OpenAI VDP for bugs found by AI, CVE funding fears persist, ‘shift left’ towards vulnerability overload – OffSec roundup for CISOs

Robot gazes satisfyingly at the ladybird he has found – signifying discovery of security bugs by AI models

AI is of course a mixed blessing for security. ⚖️ The technology is simultaneously an accelerant for vulnerability discovery and a source of novel risks owing to its unpredictable behaviour and interactions with other components. On the positive side of the ledger, OpenAI has publishing an outbound coordinated disclosure policy for disclosing vulnerabilities to third-parties because its models “have already uncovered zero-day vulnerabilities in third-party and open-source software, and we are taking this proactive step in anticipation of future discoveries”. ✅

Conversely, we can point to the 15-year old ‘zombie’ path traversal vulnerability being propagated not only by developers (inadvertently) “but also by LLMs trained on vulnerable code samples scoured from data sets derived from GitHub and Stack Overflow code”. 🧟 And while AI-powered security systems can accelerate “threat detection and response processes”, AI’s hallucination habit raises the spectre of unnecessary and expensive downtime if systems are taken offline because of fictional cyber-attacks, or AI systems recommending unwise security measures based on fabricated data – a topic explored by Dark Reading. 🤖

AI can find and cause or exacerbate vulnerabilities

AI and continuous testing

We’re staying on AI for the next story in our latest roundup aimed at CISOs and security teams – and it still won’t be the last (for good or ill, it’s hard to avoid). Continuous security testing based on intended use cases is a must if organisations want to deploy AI securely at scale, according to Chatterbox Labs CTO Stuart Battersby, who was interviewed recently alongside the AI risk company’s CEO, Danny Coleman, by The Register.🔒 “So the first thing is to think about what is safe and secure for your use case," he explained. “And then what you have to do is not trust the rhetoric of either the model vendor or the guardrail vendor, because everyone will tell you it's super safe and secure.” When it comes to continuous testing of AI systems, by the way, we believe Bug Bounty has an important role to play (after all, Google, Meta, Microsoft, OpenAI and Anthropic all run AI Bug Bounty Programs). 🧠

Relatedly, Javier Castro, CTO of XDR and SIEM protection platform Wazuh, notes that only 42% of CISOs polled by Darktrace profess to have confidence in their AI deployment and truly understand how it fits with their security stack.

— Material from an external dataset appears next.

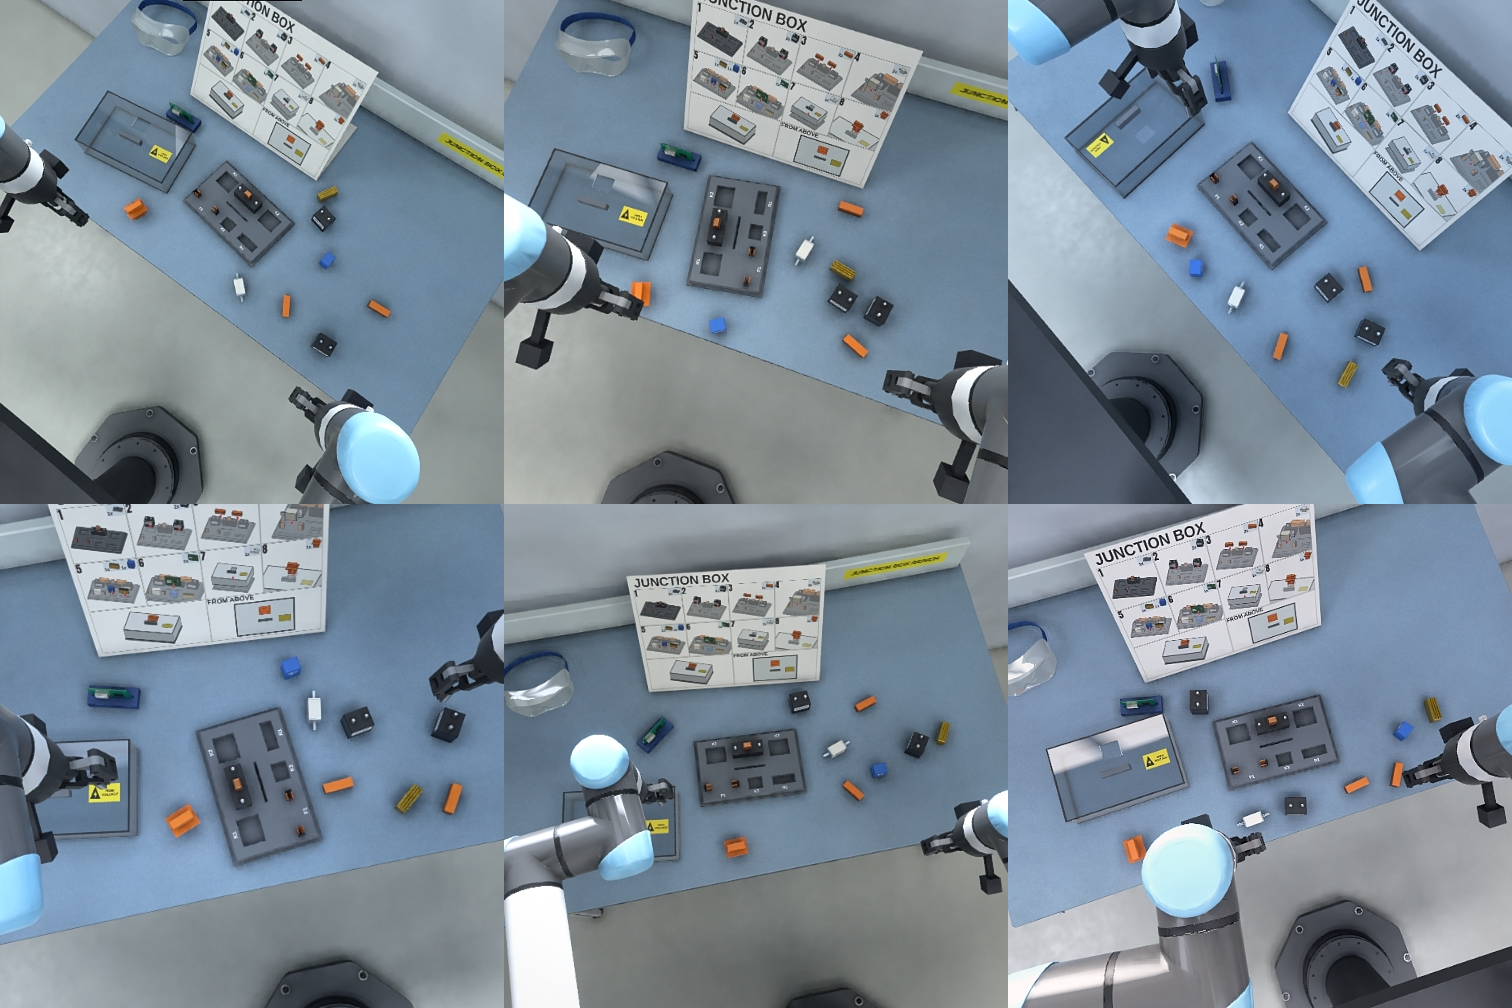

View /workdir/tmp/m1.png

Writing in Tech Radar, he warns that “many AI-powered solutions operate as black boxes, which goes against the grain of the open source, community-driven threat response the industry is now rightly moving toward”. He prescribes a unified, high-visibility approach, given that “fragmented tools with partial views and proprietary, closed-source alert logic only hinder cybersecurity efforts.”💡

AI is a black box so it's a roll of the dice as to how it behaves

“Gartner’s Hype Cycle emphasises the rising importance of continuous threat exposure management (CTEM), underscoring why red teaming must integrate fully into the DevSecOps lifecycle,” according to a VentureBeat article on conducting AI red teaming and adversarial testing. In our opinion, the increasing role of CTEM also advertises the benefits of consolidating findings from multiple testing mechanisms into a single, unified interface and integrating security testing with attack surface management.🧩

CVE program seeming vulnerable

Two Congressional Democrats have demanded a review of the Common Vulnerabilities and Exposures (CVE) program’s “efficiency and effectiveness” with the scheme limping on after an 11th hour reprieve from the Trump Administration’s swingeing cuts.💰 The pair have asked the Government Accountability Office to “conduct a study of the federal programs designed to support vulnerability management for discovered vulnerabilities and weaknesses in information technology systems.” As well as the “recent near-lapse of CISA’s contract supporting the CVE program”, they cited concerns over the fact that, “in early 2024, funding challenges at NIST resulted in a backlog of thousands of vulnerabilities” in the National Vulnerability Database (NVD). 📂 Funding challenges are a concern across the board for US cyber defences. President Trump’s nominee for National Cyber Director was recently grilled over deep budget cuts at the Cybersecurity and Infrastructure Security Agency (CISA) and the risk entailed to critical infrastructure. And all this against the backdrop of a “heightened threat environment in the United States” following American airstrikes against Iranian nuclear facilities.⚠️

Overwhelmed by vulnerabilities

After we highlighted the problem last month, more evidence has emerged that the much-needed ‘shift left’ in software development is not running entirely smoothly. Devs are feeling overburdened by vulnerability overload, an AI-fuelled acceleration in development and challenges integrating tools, according to a survey by AI security firm Pynt. The poll found that a quarter of developers felt overwhelmed by the sheer volume of vulnerabilities they were having to deal with, while more than a third considered false positives to be the biggest barrier to successfully ‘shifting left’. 🔄

Before we segue to our own recent output, here’s a few more stories that may pique your interest:

🛡️Ukraine war spurred infosec vet Mikko Hyppönen to pivot to drones – The Register

🛡️Vulnerability in Google's password-recovery page that allowed bruteforcing of users’ phone numbers nets researcher $5k bountyDark Reading

🛡️Report: CISO scepticism is clouding CEO’s GenAI ambitionsDigit News

🛡️‘Redefining Hacking’: Review of book on red teaming and Bug Bounty hunting in an AI-driven worldHelp Net Security

🛡️10 tough cybersecurity questions every CISO must answerCSO

‘Valuable for frequently updated platforms’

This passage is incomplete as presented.